In a previous post I wrote about the power of positive influences and how this has a great impact on our health.
But what if the influence of others isn't the problem? What if our own negative voice is the biggest problem?
When I think about the most discouraging voice that talks to me, I realize that it usually comes from me.
On that self-defeating voice...
You know the voice. It's the one that says things like:
- You aren't good enough.
- You can't do this.
This voice is in all of us, to some extent. Fear and doubt are "wired" into us. So we might as well accept this part of ourselves and learn how to best deal with it.
The Up-Side of Fear
Fear is actually a good thing, in some ways. Its job is to protect us. It's that voice that says, This is unfamiliar territory, and it might be unsafe.
When we lean over a balcony railing that is 10 stories high, fear says, Don't do that. In these potentially life-threatening instances, fear is a nice thing to have around. (Thanks, fear!)
The Down-Side of Fear
Sometimes fear gets a little dramatic. It wants to act like we could die when there is no life-threatening danger present.

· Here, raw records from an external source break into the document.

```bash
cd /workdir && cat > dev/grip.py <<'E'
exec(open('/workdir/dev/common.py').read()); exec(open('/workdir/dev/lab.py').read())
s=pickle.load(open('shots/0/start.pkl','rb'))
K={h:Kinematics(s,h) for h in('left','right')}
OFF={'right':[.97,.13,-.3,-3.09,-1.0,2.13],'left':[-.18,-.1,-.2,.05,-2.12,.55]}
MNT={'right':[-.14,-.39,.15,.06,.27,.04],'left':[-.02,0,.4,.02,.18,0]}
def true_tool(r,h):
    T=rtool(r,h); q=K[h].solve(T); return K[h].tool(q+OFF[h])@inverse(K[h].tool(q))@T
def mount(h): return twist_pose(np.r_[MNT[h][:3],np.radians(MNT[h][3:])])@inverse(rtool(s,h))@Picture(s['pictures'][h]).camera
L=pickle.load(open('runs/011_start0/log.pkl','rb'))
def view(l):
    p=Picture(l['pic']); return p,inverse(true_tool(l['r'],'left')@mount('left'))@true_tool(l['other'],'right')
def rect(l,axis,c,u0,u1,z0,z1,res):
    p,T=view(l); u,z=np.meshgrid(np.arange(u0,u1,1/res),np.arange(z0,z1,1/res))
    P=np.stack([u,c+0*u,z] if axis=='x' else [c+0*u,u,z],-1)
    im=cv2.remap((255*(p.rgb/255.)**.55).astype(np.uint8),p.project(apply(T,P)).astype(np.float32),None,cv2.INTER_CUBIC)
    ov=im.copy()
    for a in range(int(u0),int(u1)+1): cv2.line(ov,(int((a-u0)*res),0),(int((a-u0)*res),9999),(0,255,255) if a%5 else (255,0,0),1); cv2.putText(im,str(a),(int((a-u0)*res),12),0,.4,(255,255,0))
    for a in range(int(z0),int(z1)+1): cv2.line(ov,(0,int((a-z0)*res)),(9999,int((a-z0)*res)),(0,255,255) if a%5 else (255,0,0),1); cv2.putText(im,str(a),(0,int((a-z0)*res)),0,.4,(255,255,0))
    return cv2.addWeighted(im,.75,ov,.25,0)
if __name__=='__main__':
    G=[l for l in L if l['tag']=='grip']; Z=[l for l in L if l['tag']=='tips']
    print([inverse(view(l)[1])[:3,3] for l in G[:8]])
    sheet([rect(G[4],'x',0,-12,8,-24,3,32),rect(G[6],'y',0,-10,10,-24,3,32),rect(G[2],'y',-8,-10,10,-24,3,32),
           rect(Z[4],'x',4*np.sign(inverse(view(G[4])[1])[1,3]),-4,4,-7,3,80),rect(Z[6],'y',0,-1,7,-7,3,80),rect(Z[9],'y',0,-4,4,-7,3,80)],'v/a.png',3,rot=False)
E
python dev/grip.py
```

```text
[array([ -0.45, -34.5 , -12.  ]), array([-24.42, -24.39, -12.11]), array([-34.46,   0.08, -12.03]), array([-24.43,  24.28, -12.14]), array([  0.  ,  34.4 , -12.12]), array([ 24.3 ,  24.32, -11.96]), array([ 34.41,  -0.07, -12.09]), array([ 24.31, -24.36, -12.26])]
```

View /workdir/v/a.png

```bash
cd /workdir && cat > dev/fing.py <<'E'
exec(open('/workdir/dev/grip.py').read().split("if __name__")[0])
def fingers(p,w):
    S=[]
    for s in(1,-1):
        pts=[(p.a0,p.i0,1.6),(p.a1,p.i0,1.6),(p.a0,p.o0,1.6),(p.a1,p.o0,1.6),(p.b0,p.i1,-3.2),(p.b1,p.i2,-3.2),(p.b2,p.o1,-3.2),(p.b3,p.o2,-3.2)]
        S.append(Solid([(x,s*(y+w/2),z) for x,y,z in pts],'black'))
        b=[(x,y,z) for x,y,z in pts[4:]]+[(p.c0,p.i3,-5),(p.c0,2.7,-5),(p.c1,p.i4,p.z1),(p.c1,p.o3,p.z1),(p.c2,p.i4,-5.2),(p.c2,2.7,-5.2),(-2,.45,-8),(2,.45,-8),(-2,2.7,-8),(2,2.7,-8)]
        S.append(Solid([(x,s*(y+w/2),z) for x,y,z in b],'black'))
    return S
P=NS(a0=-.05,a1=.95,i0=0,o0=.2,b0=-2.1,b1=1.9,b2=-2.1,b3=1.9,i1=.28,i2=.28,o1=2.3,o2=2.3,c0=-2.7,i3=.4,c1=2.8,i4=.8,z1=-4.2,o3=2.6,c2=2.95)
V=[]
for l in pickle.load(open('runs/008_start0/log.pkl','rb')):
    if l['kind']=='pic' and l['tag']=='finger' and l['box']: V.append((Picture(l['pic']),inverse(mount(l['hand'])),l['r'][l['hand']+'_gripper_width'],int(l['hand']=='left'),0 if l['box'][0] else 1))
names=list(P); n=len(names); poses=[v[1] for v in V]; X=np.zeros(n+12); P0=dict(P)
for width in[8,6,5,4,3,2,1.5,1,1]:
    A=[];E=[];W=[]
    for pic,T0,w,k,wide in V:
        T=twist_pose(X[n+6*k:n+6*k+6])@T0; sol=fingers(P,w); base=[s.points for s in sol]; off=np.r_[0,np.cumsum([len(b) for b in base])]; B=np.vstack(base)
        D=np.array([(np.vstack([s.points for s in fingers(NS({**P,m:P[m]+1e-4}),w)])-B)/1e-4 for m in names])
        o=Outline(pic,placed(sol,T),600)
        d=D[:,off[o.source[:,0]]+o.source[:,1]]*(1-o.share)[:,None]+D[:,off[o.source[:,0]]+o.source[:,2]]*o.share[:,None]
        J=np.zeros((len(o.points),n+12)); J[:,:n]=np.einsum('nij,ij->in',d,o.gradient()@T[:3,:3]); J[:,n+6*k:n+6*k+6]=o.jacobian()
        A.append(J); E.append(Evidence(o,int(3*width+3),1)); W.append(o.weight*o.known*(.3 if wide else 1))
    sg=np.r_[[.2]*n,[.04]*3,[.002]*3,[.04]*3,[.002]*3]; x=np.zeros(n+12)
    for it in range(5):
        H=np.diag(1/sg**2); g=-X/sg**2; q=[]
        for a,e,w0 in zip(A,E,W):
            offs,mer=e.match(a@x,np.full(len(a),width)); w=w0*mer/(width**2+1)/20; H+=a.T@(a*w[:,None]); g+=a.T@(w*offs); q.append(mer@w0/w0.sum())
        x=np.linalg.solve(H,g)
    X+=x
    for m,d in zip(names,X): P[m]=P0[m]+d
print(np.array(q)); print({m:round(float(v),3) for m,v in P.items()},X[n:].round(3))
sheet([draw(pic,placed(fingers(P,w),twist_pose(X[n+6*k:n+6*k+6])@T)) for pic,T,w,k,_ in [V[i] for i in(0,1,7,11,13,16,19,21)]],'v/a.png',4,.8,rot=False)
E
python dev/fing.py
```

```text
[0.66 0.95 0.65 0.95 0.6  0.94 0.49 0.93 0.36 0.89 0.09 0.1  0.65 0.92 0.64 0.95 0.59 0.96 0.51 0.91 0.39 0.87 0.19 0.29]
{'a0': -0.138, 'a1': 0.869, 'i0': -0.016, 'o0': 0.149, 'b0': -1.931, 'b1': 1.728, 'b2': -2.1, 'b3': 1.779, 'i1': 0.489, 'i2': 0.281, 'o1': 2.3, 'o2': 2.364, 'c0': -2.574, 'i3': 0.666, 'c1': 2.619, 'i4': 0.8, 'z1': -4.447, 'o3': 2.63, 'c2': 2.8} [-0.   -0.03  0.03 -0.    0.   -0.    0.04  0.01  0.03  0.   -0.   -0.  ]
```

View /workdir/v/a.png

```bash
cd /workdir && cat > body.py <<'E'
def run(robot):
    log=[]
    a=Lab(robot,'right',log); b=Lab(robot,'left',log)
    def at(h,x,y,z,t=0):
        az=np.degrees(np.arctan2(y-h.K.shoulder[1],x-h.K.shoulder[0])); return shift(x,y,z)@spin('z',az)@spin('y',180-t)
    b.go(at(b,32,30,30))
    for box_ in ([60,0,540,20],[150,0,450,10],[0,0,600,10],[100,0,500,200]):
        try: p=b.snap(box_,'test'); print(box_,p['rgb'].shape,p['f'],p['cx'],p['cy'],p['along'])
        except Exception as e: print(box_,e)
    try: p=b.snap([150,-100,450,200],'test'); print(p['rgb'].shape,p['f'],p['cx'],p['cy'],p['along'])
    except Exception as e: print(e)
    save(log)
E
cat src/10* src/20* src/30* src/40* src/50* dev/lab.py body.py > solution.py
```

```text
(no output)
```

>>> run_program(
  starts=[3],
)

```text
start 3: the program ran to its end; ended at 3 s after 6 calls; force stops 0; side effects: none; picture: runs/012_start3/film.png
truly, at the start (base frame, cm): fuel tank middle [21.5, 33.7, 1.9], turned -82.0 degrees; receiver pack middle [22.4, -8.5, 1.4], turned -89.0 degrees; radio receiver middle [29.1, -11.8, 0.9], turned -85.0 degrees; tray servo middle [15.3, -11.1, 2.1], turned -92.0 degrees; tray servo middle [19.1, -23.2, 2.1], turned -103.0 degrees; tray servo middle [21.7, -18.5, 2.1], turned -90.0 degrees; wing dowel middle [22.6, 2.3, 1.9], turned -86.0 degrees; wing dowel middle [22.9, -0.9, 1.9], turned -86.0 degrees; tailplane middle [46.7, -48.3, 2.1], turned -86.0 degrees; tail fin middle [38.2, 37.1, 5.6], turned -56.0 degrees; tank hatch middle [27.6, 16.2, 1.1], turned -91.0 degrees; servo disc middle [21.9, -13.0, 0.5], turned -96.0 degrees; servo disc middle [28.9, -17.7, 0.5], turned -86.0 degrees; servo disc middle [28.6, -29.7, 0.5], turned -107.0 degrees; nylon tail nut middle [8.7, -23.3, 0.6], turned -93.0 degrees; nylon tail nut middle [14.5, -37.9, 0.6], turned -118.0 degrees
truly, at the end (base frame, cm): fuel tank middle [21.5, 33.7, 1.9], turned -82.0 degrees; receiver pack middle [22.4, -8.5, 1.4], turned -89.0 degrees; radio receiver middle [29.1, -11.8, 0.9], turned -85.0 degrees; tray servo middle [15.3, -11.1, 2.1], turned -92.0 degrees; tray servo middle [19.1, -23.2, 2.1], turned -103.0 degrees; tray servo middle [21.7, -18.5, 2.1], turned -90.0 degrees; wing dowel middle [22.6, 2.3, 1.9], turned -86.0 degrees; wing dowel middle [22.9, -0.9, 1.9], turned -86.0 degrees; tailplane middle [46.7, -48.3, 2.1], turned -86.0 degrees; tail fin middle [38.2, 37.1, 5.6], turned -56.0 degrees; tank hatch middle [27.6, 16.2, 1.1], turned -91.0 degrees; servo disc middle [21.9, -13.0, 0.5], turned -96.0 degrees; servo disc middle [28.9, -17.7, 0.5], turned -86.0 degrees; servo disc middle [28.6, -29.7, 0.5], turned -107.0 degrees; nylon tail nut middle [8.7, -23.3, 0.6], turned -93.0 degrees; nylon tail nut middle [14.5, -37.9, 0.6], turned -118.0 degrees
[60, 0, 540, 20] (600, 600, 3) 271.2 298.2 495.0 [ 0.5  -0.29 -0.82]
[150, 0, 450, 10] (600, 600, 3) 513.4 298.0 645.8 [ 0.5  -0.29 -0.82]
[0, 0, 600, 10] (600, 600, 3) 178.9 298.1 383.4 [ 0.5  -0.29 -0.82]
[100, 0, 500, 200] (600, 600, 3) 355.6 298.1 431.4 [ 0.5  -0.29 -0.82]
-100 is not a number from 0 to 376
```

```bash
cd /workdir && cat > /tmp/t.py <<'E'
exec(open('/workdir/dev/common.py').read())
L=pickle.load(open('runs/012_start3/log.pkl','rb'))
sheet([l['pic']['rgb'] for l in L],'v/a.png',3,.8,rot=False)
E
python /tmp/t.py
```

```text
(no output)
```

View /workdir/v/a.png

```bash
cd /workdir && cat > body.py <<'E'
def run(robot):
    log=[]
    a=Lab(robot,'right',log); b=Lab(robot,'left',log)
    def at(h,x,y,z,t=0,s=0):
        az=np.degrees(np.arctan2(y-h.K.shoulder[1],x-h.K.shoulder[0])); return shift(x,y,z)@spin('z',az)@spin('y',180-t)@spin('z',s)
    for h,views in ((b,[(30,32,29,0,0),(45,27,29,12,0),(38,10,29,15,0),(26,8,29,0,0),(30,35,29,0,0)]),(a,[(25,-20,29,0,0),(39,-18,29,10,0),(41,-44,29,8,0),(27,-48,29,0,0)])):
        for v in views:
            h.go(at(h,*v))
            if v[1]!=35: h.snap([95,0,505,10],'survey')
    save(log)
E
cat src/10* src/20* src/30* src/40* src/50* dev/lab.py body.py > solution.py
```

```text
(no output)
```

Take public speaking, for example. This is one of the biggest fears that people have, said to affect 3 out of 4 people. Fear of public speaking can be so strong that it can cause physical symptoms such as vomiting or fainting.
In these (non-life-threatening) instances, fear is downright annoying. (Calm down there, fear -- you're freaking out.)
When we take risks in our personal or professional life, when we try something new, or when we are vulnerable with others, fear steps in to do its job. It tells us that this could be unsafe territory. It says, Don't do that, and proceeds to give reasons why. The reasons tend to stem from insecurity, usually in the form of negative self-talk, telling us that we are somehow "not good enough."
For example, we tell ourselves that we are:
- not talented enough
- not smart enough
- not funny enough
- not fit enough
- not attractive enough
- not ___ enough (insert your own self-defeating narrative)
Some of the biggest dilemmas we face, the worst case scenarios, often exist only in our mind. As Mark Twain once said, "I've had a lot of worries in my life, most of which never happened."
When fear shows up in this kind of situation, it helps to ask:
Is there a legitimate threat here, or does the problem exist only in my mind?
Is the negative self-talk true, or is it just fear trying to protect me from failure or from being hurt?
What is the worst that could happen? If I did fail or get hurt, could I learn from it? Would it strengthen me in the end?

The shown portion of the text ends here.